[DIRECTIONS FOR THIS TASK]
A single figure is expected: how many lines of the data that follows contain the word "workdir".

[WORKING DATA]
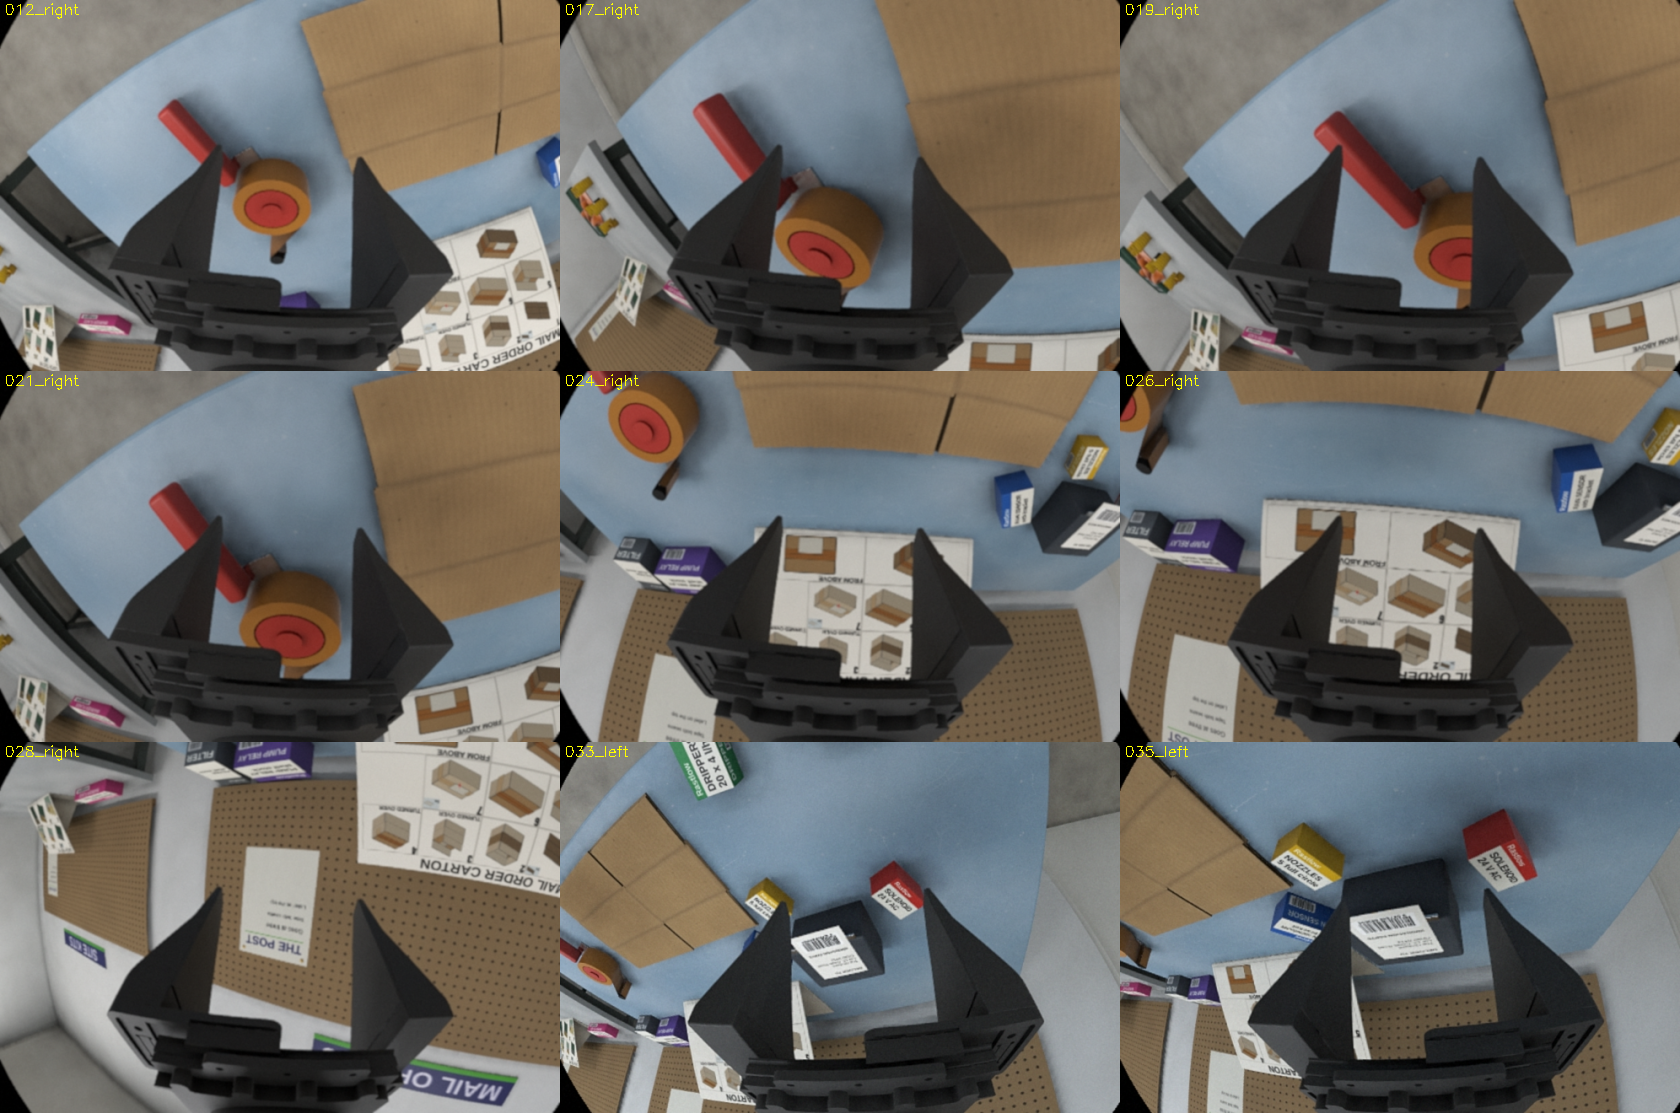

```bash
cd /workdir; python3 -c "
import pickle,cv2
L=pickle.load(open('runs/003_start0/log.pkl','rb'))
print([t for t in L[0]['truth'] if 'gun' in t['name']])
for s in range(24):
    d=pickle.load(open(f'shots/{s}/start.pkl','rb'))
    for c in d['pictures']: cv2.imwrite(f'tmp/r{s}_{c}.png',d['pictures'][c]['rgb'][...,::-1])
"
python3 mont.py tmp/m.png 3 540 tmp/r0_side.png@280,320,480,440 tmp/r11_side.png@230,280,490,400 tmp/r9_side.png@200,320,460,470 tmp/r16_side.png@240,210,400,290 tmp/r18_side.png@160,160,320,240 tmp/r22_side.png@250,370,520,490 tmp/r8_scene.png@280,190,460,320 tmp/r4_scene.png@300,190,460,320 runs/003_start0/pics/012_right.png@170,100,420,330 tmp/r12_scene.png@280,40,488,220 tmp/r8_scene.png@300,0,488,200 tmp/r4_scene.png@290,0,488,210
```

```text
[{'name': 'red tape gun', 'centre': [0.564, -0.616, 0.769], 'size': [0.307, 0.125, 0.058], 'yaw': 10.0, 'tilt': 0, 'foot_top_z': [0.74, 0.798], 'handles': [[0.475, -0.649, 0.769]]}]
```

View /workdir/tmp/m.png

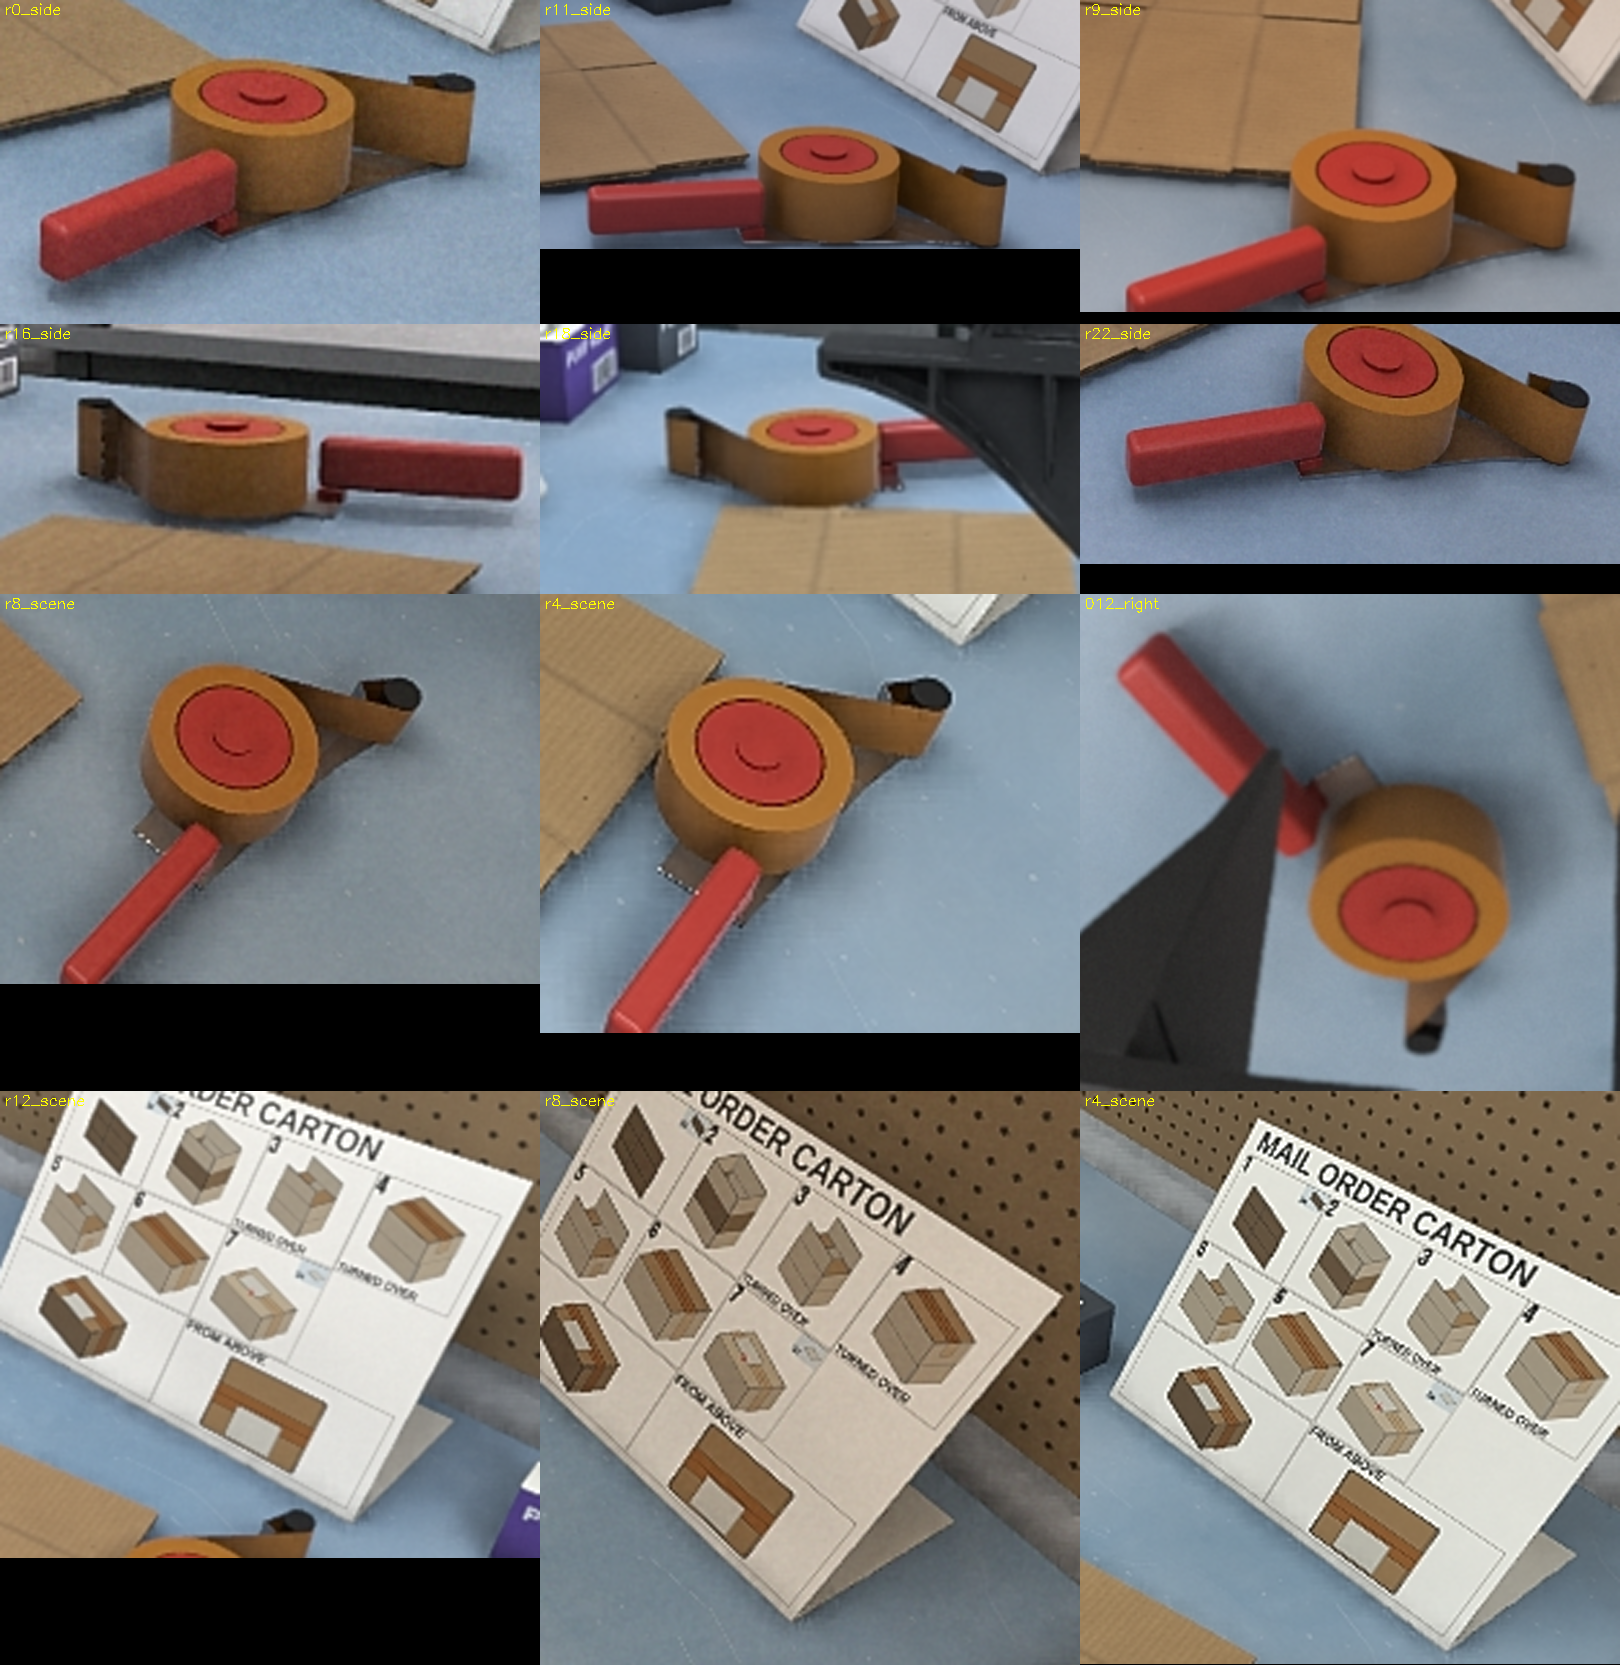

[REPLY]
2